Self-congratulation looms large when you play the Swarthmore card, but it really is relevant to note here that Swarthmore is the exception when it comes to things like this. Most of us arrive at our diversity workshops almost excessively aware and eager to talk. I’ve been to an orientation diversity workshop at a large Midwestern university, though, and if I think about that experience — in which we went around the group and named an instance in which we interacted with “someone of another color” — it’s clear to me that the responses by administrators and professors to racism on their campuses are a serious failure, if not contributory to the problem itself. The truth is that treating students like ignorant children ends up giving them license to act accordingly.
To put it another way: Why should “sensitivity training” entail sensitivity for the racists? While it’s true that lots of students come to college from comparatively homogenous communities and interact with people of other colors, shapes and sizes, for the first time in their first weeks at college, it is insulting to suggest that racism is a growing pain. You “make the transition” into drinking, dorm life, staying home alone; you don’t need to take a semester of classes with students of different races to “transition” your way into humanity, not unless you were actually raised by wolves (or their parental equivalent).
Beyond tolerance, active respect should be a prerequisite for membership in a college community, which purports to be peddling enlightenment, since active respect is the ideal for a society at large that is still working on tolerance. Instead, though, colleges are justifying the racism occurring on their campuses by telling students that they are victims of their own ignorance, that they learn tolerance like a subject in school rather than practice it, and that morality is, in more ways than one, skin-deep.
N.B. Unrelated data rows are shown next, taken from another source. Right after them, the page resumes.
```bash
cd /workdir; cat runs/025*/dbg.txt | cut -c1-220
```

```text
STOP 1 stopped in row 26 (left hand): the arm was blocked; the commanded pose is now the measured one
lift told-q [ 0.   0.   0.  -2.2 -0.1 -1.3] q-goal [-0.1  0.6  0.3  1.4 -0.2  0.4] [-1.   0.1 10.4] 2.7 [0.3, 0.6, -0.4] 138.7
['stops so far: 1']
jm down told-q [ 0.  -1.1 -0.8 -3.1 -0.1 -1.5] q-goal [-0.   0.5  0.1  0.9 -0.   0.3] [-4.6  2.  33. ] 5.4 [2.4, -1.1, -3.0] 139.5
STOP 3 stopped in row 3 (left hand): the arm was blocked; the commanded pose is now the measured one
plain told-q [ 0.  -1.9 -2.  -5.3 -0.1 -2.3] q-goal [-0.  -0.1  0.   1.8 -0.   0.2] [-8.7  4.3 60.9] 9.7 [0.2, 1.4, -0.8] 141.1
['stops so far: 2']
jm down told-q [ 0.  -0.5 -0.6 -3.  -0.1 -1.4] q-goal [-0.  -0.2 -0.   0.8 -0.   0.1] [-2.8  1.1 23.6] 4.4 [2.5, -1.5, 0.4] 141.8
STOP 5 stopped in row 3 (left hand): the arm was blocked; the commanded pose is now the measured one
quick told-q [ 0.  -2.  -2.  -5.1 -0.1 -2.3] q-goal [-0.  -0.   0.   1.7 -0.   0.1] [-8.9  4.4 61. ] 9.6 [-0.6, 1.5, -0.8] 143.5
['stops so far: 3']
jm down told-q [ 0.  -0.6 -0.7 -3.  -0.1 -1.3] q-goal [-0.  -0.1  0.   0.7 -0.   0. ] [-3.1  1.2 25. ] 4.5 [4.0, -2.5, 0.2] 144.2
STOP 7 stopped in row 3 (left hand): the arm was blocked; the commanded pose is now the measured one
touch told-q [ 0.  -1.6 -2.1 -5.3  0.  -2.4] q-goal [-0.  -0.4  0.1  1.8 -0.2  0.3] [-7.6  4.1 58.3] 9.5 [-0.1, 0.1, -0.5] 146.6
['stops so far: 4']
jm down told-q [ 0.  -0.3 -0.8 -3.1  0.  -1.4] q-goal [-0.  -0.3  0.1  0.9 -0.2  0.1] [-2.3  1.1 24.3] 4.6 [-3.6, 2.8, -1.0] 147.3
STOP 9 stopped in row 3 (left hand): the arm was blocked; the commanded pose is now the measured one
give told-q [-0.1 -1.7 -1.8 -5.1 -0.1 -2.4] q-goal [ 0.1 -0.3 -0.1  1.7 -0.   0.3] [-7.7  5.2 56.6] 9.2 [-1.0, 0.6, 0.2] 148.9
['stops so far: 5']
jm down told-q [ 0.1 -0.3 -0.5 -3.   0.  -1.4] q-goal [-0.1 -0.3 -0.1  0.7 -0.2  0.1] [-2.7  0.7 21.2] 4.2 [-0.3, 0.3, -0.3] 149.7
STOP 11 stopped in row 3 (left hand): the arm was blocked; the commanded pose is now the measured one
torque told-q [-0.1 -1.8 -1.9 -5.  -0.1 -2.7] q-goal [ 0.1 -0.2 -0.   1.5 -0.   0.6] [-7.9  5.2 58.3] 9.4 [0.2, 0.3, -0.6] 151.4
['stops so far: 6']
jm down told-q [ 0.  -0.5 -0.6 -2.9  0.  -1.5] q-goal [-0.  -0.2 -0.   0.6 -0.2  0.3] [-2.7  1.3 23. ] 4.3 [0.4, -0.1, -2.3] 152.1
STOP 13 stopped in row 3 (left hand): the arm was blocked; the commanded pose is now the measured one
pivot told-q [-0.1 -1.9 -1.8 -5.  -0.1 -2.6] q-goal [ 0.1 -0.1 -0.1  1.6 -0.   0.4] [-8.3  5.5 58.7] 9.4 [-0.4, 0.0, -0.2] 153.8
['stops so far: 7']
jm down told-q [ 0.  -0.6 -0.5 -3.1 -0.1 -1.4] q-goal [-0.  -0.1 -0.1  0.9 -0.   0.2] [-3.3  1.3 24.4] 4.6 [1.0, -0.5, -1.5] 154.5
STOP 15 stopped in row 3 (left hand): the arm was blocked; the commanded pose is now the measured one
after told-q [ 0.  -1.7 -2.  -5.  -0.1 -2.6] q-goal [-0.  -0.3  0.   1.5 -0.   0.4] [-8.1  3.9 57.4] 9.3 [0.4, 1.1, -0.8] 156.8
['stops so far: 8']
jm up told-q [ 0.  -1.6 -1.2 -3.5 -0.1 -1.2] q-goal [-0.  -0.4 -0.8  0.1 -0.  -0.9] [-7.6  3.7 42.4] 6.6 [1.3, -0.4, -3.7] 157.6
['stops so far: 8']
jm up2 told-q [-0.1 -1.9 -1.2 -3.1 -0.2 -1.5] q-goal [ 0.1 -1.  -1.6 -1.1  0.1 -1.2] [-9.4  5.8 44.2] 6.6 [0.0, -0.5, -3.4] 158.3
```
Several students who participated in the “politically incorrect” parties said that the parties were in response to the absurdity of the “sensitivity training” on their campuses. Others said it was in response to the injustice of affirmative action. None of this makes dressing up like a Klan member justifiable, let alone funny, but it does point to the fact that these students are smarter than their colleges give them credit for — that is, they are responding to farce of their colleges’ attitude towards racial issues with farce of their own. If there is a message to be drawn from a “politically incorrect” party, it is the students exploiting the fact that their university is more interested in self-promotional talk of tolerance than in the actual everyday experiences of its students in which racism and racists, regardless of “diversity”, remain the norm.
Diversity workshops should be discussions that ask the questions society at large isn’t asking, not condescendingly scripted lessons in the fundamentals of humanity. At my first diversity workshop at the large Midwestern University, we made a list of examples of racism, and then we signed a pledge to be tolerant, which most students threw out afterwards. Really progressive education is demanding: a college should assume racial enlightenment of its students, and be accordingly unequivocal, even err on the side of moral superiority, in its reaction to students who fail to meet our 21st century standards for morality. “Insensitivity” is laughing during Beaches; a racist joke is racist. If you leave a noose outside an African-American cultural center, or if you dress up like one for a party, your institution should hold you accountable — but it can’t, and shouldn’t, aim to change you. It’s your job to educate yourself.